Михаил аж подпрыгнул.
– Ч… что?
– В прошлой жизни, – продолжил кот, не моргнув. Его голос был низким, слегка хрипловатым, будто он курил лет тридцать.
Михаил почувствовал, как земля уходит из-под ног.
– Ты… ты говоришь?
Кот усмехнулся – да, именно усмехнулся, уголок пасти дрогнул.
– А ты слушаешь. Уже прогресс.
– Это сон.
– Конечно, – кот лениво облизнул лапу. – И кровь на стене – тоже сон. И девушка в зеркале. И пёс, который копает могилу во дворе.
Михаил похолодел.
– Откуда ты знаешь…
– Я знаю всё, – кот поднял голову. – Потому что помню.
– Что ты помнишь?
– Тебя.
Кот медленно прошёлся по комнате, его лапы не оставляли следов на пыльном полу.
– Ты приходил сюда много раз. И каждый раз всё заканчивалось одинаково.
– Что заканчивалось?
– Цикл.
Михаил почувствовал, как голова кружится.
– Ты говоришь так, будто это…
– Повторяется? – кот остановился, посмотрел ему прямо в глаза. – Потому что так и есть.
– Но…
– Ты не первый. И не последний.
– Какой прошлой жизни ты говорил?
Кот вздохнул, будто устал объяснять очевидное.
– Той, что ещё не случилась.
Михаил рассмеялся.
Это был нервный, почти истерический смех, но он не мог остановиться.
– Ладно, – прошептал он, вытирая глаза. – Ладно. Я сплю. Или сошёл с ума.

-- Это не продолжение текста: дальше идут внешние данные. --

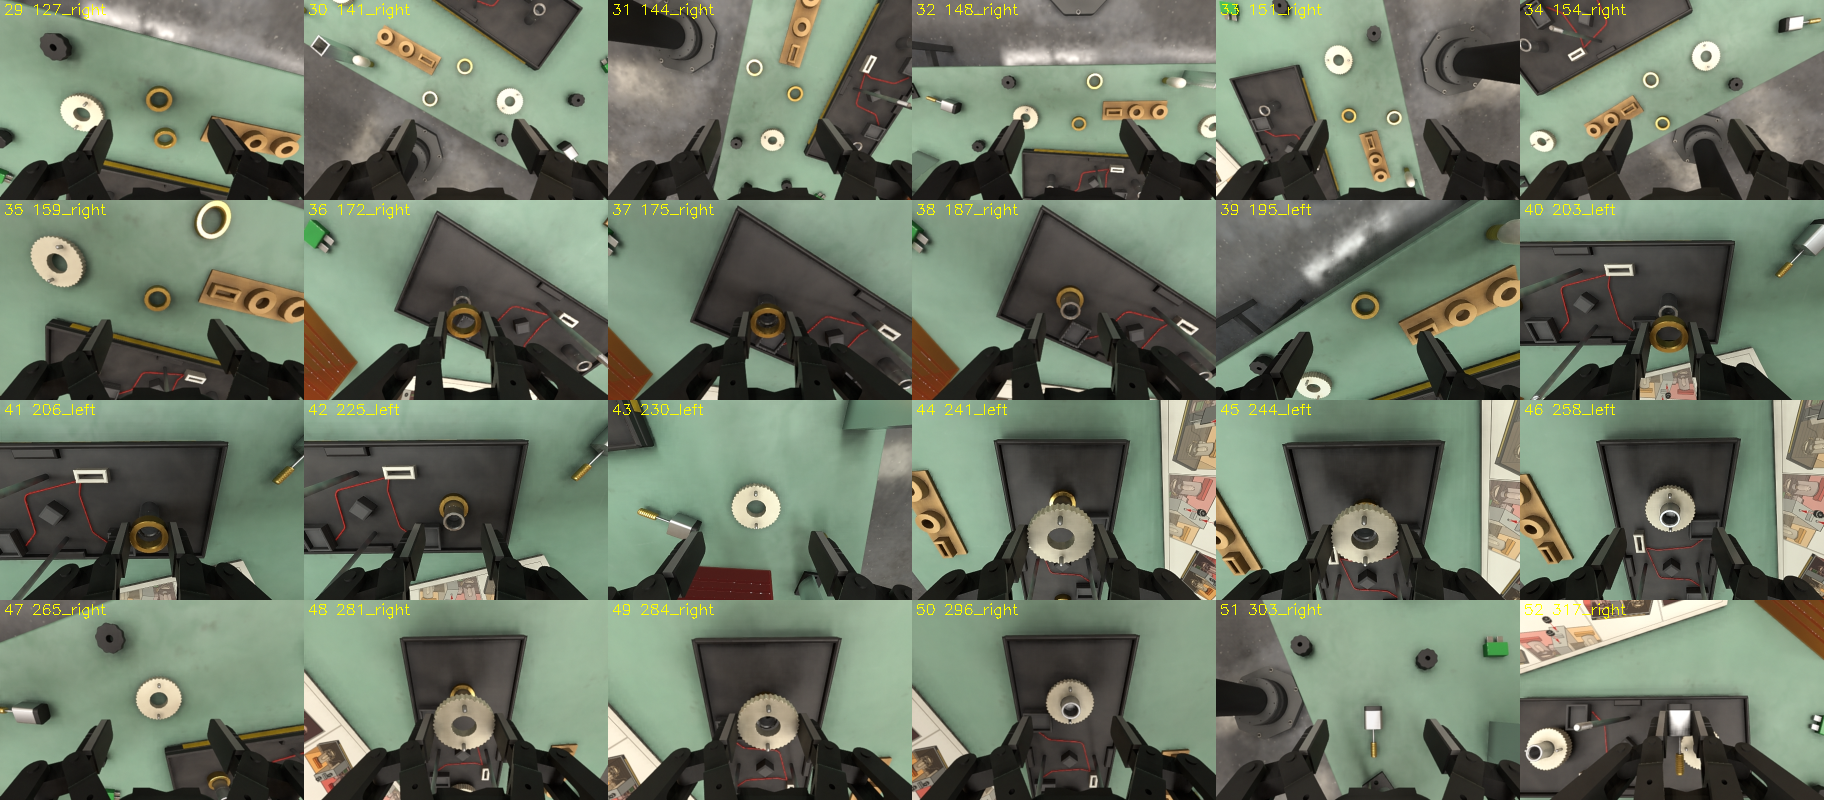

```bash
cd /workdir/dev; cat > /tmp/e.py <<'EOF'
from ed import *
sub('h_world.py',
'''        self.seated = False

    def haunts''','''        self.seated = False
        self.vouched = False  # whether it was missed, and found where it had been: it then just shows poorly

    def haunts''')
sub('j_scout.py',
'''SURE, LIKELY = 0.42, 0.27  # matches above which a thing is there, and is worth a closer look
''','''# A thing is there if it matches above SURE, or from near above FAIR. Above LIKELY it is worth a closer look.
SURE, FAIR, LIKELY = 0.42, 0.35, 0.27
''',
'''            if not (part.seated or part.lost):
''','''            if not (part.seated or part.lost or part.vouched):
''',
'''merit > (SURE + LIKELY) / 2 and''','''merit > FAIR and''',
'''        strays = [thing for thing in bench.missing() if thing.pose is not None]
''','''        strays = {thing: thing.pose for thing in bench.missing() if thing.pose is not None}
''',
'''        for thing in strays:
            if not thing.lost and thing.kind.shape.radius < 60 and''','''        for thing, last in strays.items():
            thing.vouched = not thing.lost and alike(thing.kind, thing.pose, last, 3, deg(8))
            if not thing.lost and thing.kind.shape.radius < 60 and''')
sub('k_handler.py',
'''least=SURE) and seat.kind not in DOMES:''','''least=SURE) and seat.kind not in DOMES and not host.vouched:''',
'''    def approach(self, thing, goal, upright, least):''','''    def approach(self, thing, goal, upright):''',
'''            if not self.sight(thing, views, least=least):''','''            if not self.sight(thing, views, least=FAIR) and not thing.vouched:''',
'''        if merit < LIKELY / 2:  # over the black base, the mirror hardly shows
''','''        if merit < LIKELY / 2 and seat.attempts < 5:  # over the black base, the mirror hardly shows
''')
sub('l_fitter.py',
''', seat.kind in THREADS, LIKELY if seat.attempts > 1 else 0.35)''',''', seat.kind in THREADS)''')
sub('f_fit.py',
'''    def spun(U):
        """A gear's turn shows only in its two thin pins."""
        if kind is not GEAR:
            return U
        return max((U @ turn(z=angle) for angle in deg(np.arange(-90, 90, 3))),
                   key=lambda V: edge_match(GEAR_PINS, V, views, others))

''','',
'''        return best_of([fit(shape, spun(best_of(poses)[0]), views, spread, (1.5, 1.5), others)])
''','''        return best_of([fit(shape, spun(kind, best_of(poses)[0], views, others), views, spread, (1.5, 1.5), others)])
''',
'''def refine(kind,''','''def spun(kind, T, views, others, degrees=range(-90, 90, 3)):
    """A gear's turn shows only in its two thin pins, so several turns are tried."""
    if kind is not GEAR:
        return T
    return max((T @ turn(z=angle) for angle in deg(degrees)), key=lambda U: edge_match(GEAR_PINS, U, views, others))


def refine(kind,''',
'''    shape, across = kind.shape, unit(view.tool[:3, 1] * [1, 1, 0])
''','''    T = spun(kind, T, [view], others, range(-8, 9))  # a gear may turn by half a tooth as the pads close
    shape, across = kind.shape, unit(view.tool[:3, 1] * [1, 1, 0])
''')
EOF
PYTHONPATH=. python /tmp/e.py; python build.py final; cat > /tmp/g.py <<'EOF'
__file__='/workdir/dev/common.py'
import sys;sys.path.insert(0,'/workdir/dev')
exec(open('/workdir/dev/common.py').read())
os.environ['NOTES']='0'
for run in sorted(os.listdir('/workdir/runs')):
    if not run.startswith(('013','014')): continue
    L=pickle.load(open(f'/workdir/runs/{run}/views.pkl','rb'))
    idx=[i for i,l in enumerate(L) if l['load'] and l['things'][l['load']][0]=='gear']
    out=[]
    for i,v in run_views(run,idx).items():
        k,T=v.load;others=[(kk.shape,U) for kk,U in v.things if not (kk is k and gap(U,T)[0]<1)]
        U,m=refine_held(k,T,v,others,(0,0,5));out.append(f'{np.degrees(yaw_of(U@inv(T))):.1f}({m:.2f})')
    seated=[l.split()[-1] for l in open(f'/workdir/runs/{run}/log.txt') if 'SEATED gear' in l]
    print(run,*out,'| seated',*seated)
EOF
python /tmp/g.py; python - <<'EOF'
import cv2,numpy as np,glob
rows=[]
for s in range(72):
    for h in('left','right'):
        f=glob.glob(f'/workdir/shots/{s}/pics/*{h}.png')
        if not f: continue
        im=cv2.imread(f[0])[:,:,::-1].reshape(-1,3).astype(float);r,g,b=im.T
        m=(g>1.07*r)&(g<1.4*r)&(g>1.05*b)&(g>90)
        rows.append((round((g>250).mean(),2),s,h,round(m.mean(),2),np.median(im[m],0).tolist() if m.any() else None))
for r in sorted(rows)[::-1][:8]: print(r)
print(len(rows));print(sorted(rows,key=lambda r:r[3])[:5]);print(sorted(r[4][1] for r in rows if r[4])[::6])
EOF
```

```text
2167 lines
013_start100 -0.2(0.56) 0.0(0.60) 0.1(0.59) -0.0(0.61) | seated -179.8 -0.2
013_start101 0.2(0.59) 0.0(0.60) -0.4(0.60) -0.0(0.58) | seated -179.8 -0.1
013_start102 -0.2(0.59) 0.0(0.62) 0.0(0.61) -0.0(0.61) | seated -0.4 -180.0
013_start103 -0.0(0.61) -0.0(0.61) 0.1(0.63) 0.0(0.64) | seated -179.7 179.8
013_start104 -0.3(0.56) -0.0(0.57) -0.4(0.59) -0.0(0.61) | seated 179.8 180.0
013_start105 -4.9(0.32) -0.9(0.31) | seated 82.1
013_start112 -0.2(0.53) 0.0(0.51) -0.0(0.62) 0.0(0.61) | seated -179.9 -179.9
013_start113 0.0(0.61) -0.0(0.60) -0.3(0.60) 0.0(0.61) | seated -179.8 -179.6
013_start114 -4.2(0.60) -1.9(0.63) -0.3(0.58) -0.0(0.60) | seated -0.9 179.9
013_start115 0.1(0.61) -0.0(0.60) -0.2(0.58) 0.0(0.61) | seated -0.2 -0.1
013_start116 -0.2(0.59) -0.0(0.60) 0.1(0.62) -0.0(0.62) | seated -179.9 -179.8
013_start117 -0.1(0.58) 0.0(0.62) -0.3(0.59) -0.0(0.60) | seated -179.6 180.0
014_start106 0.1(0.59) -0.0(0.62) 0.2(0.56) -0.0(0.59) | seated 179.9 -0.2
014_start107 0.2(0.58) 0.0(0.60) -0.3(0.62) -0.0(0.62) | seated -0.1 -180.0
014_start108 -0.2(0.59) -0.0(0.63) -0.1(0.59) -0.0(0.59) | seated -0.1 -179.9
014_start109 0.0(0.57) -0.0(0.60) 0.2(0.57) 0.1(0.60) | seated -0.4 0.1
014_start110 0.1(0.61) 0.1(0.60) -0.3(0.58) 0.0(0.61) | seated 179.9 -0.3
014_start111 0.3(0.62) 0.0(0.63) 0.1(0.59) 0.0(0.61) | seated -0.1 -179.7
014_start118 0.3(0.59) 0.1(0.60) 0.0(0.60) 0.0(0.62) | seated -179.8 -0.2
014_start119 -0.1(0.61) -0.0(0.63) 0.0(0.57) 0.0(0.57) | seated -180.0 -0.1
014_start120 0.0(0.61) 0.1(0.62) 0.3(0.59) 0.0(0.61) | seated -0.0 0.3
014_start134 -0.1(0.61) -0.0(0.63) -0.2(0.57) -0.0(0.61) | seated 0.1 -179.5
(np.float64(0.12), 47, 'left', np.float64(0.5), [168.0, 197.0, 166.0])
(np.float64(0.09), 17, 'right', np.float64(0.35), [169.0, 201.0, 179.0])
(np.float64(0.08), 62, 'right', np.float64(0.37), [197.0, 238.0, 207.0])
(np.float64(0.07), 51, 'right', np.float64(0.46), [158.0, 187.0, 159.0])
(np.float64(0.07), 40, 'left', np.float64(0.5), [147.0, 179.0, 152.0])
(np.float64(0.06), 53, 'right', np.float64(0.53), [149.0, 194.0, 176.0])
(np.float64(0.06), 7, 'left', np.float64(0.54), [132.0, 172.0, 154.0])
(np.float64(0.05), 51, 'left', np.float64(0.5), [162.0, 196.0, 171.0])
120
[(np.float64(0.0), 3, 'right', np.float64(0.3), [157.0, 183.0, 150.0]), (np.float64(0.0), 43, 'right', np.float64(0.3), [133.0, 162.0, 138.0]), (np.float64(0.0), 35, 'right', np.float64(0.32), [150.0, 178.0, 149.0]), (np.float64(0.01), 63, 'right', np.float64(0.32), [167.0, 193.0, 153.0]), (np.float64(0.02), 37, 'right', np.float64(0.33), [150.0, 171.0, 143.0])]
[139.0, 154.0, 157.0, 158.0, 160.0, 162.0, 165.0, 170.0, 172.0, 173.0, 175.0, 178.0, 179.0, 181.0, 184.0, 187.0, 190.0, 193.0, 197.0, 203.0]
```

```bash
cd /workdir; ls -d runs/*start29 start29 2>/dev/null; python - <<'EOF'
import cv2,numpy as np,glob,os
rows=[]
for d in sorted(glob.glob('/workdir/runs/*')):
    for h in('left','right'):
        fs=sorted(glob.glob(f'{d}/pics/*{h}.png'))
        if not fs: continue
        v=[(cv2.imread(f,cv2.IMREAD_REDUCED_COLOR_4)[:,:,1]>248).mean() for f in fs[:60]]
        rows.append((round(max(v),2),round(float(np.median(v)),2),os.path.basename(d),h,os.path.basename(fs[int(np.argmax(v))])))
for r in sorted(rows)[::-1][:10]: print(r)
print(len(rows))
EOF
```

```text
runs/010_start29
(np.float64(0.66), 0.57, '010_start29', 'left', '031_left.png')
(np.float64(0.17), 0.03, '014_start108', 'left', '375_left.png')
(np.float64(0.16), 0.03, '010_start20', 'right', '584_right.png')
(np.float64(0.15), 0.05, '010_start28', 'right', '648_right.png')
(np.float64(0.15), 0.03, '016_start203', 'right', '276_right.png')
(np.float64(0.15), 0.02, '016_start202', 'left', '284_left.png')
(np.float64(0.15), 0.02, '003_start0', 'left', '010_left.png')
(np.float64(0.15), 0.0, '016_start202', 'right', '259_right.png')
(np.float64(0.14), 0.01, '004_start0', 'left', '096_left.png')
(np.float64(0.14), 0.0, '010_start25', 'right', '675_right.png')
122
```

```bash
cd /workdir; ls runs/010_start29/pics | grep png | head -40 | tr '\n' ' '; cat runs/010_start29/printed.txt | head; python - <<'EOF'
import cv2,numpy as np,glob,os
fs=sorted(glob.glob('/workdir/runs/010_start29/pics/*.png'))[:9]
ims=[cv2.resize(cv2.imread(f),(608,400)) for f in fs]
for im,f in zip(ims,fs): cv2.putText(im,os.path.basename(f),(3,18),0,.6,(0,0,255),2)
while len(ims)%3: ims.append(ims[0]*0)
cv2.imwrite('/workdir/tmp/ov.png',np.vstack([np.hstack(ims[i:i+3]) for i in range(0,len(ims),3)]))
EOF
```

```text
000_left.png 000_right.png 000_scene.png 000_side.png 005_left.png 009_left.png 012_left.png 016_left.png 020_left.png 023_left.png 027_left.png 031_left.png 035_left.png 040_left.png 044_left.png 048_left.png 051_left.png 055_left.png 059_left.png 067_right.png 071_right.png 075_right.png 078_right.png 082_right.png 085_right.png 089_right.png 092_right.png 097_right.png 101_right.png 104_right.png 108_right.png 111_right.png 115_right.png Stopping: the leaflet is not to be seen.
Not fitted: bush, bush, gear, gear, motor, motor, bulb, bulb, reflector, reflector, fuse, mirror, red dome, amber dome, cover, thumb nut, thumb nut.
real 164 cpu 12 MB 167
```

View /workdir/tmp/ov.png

Кот пожал плечами – ну, насколько это возможно для кота.
– Как удобно.
– Что?
– Объяснять всё безумием.
Михаил замолчал.
Кот повернулся, собираясь уйти.
– Подожди!
– Нет времени.
– На что?
– На всё.
Кот сделал ещё шаг, затем обернулся.
– Если хочешь узнать правду – найди зеркало, которое не отражает тебя.
– Какое ещё…
Но кот уже исчез в темноте коридора.
На полу остались только три чёрных волоска, сверкающих, как шёлк.